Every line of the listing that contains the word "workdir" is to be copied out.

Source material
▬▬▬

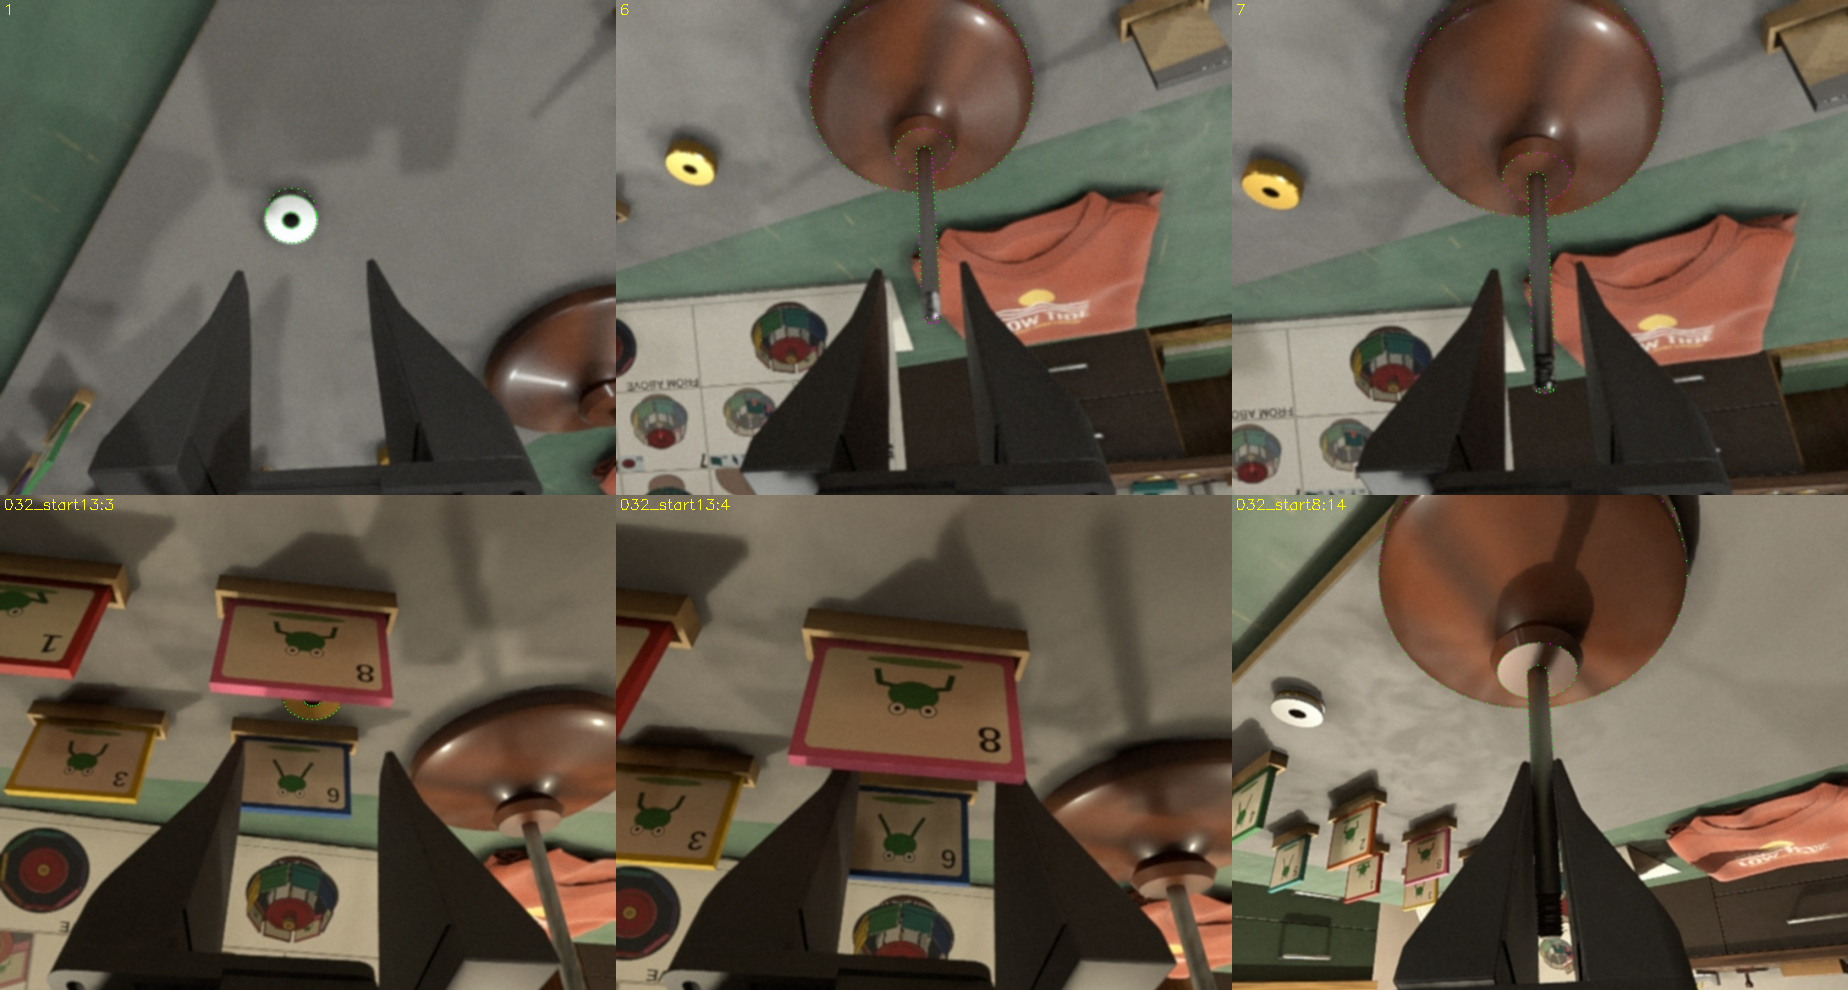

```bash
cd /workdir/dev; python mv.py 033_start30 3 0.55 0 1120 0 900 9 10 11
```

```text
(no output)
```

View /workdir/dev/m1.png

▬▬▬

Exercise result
cd /workdir/dev; python mv.py 033_start30 3 0.55 0 1120 0 900 9 10 11
View /workdir/dev/m1.png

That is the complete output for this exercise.